Tuesday, April 14, 2009

7 Principles for Actionable, Needs-based Segmentation, # 6

Step 6: Validate your Segmentation Model and your Hypotheses

 

Suppose that as a result of your segmentation analysis, you’ve developed such hypotheses as this: “Quick response, combined with a limited number of face-to-face visits, supported by telephone support for the account management combined with E-mail ordering capability, order tracking and greater use of electronic media for information summary are top priorities for our decentralized customers in the automotive aftermarket in the northeast with annual sales volumes of $50-$150 million.”

 

Before you take action, you’ll want to validate your conclusions.
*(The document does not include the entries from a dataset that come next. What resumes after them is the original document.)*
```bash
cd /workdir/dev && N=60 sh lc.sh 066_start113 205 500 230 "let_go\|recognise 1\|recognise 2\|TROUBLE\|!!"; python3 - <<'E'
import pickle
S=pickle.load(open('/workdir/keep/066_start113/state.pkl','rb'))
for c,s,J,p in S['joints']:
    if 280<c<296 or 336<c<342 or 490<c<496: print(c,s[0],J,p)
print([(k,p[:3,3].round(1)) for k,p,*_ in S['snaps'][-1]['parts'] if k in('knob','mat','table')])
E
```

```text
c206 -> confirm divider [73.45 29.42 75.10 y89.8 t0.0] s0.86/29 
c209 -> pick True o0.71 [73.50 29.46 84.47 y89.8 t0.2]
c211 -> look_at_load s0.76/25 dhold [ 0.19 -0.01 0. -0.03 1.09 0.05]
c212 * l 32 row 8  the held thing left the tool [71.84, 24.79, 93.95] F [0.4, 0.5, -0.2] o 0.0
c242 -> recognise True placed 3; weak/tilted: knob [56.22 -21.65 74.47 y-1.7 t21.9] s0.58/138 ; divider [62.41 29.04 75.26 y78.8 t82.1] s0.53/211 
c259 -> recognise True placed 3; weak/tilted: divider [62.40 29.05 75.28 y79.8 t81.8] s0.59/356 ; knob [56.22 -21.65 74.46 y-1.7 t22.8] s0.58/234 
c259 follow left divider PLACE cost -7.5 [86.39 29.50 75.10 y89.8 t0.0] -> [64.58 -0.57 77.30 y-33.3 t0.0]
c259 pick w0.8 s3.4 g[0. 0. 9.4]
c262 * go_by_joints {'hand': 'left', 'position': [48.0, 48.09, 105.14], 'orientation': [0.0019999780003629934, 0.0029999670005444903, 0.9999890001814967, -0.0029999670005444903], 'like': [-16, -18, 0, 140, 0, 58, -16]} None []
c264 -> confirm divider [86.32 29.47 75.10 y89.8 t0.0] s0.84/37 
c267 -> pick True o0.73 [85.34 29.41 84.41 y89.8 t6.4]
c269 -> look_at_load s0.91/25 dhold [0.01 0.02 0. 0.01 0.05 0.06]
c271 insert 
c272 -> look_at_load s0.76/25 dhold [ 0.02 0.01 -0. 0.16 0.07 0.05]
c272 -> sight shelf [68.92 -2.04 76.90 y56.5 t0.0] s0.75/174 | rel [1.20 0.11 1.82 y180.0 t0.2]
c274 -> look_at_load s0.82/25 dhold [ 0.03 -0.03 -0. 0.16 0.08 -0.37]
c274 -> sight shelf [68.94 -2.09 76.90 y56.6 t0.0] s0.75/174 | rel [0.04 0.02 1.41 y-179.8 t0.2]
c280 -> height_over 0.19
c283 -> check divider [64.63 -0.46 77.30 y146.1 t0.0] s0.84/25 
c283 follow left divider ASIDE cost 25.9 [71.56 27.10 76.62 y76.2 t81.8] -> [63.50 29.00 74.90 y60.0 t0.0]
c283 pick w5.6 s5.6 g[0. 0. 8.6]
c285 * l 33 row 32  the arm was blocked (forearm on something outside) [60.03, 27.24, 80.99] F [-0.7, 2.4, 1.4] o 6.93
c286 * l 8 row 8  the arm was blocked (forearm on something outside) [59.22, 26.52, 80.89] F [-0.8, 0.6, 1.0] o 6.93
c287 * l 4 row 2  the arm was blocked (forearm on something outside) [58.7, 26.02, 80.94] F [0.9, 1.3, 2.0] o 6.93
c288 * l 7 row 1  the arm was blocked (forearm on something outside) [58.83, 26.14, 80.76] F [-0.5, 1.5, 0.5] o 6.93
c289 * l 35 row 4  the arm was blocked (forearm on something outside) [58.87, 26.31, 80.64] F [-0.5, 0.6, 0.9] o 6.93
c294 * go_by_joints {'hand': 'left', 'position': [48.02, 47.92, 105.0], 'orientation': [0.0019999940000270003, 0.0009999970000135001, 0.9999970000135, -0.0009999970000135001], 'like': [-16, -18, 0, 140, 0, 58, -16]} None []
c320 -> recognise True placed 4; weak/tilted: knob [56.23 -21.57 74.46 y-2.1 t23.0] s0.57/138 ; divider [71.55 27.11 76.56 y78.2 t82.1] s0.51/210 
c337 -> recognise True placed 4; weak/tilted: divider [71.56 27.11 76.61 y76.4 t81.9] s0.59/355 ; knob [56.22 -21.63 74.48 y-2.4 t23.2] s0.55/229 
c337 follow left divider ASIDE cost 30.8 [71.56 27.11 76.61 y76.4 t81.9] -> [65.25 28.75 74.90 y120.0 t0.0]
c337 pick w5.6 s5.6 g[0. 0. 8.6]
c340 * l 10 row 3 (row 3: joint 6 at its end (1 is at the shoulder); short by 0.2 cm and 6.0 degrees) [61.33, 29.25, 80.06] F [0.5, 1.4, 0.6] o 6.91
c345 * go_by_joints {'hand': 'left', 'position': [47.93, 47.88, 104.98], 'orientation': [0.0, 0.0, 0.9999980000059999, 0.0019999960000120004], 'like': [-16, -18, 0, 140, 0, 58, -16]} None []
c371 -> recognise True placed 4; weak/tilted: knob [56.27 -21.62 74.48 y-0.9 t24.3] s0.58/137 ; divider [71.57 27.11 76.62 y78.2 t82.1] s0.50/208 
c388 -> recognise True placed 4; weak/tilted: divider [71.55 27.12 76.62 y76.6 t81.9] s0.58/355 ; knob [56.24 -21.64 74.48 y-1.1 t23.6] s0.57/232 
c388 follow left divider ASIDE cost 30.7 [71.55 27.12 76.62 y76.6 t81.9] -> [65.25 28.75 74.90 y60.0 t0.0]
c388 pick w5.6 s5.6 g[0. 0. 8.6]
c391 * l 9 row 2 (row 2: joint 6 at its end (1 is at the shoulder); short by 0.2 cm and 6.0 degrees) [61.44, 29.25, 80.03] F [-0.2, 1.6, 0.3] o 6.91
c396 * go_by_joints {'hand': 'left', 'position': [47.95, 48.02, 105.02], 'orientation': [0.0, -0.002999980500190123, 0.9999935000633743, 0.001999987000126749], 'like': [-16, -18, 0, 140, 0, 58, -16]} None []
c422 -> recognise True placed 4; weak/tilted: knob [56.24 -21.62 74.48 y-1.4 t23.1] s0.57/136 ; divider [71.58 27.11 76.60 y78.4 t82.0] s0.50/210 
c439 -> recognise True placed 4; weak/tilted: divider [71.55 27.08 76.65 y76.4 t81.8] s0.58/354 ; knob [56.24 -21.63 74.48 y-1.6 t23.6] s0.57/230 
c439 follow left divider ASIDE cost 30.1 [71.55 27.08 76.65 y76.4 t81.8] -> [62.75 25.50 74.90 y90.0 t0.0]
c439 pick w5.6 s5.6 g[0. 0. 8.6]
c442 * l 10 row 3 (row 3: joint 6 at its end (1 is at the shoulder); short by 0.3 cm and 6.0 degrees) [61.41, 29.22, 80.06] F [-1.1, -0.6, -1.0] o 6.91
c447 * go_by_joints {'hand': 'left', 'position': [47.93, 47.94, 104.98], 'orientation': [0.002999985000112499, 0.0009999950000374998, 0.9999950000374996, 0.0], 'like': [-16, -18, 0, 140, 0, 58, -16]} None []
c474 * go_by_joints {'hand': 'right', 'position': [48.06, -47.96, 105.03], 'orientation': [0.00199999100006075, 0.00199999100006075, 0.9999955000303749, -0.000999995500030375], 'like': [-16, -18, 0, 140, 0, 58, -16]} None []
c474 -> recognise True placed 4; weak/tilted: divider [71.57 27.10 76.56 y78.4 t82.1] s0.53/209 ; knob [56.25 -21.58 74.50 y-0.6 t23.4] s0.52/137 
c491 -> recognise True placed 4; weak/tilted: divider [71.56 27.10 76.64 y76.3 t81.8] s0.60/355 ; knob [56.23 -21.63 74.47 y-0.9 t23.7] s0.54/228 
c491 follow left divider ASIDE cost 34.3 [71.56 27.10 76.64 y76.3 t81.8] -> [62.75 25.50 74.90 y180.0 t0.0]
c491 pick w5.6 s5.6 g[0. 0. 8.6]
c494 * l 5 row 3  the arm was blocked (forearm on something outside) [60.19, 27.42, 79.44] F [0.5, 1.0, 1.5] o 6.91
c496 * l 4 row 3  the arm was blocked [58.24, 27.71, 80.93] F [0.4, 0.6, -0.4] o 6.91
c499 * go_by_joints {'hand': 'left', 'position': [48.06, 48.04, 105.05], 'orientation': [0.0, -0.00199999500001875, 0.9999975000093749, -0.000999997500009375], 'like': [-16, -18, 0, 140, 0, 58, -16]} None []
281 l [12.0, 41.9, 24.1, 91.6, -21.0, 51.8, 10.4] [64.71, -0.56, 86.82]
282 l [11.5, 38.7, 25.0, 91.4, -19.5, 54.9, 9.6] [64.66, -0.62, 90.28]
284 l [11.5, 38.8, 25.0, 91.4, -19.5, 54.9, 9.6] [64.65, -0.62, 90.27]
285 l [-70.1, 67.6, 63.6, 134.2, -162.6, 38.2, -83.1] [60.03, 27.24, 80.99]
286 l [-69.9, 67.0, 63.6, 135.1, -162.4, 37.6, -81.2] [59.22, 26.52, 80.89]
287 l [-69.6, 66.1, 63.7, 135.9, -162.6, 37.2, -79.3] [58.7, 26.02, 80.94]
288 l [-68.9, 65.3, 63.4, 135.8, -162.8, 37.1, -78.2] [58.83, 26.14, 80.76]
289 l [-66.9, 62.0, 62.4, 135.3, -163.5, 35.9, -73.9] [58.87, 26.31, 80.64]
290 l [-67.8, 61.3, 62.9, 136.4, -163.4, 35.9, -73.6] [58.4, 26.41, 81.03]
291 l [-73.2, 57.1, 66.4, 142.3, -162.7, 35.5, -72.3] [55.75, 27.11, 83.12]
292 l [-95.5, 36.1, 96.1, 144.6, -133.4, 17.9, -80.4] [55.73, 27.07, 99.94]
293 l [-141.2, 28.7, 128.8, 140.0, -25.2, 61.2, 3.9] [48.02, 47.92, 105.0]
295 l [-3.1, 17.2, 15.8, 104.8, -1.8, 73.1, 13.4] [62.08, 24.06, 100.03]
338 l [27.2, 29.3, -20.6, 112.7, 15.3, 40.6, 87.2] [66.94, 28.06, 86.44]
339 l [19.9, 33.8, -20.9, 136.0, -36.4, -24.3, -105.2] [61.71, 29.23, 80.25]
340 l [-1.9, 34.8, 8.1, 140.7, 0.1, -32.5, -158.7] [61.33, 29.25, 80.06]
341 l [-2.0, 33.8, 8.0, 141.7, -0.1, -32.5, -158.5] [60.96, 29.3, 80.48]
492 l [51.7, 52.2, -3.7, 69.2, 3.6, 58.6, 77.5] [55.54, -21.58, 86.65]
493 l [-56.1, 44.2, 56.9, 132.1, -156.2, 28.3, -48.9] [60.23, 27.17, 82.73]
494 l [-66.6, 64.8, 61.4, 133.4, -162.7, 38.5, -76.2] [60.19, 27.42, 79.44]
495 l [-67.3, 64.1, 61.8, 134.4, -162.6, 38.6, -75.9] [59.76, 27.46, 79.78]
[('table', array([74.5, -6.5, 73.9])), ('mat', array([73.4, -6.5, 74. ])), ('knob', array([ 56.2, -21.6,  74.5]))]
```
The segmentation model you’ve devised should, first of all, make intuitive sense based on your marketplace experience – and especially on that of your sales and customer service people. Where findings are at issue, you may want to see if customer focus groups, closed on-line communities, or direct contact with the people in your Customer Management Centers confirm them. Timely and rigorous vetting of data hygiene and knowledge transfer come directly into play here. Clearly a great deal rides on having accurate information form which to work.

 

This would be a wonderful opportunity to make sure that you are incorporating that valuable insight now available to us through “social media.” An additional source of insightful wealth on this topic was published in Forrester’s Groundswell. For B2B marketers, their “social technographics profile” provides a superb tool that allows us to map their characteristics into our actionable model and affords us, through the on-going assimilation of knowledge available from the social media, the opportunity to monitor the substantive issues affecting our segmentation and to the course correction every CRM effort expects to need to make – only that much more quickly.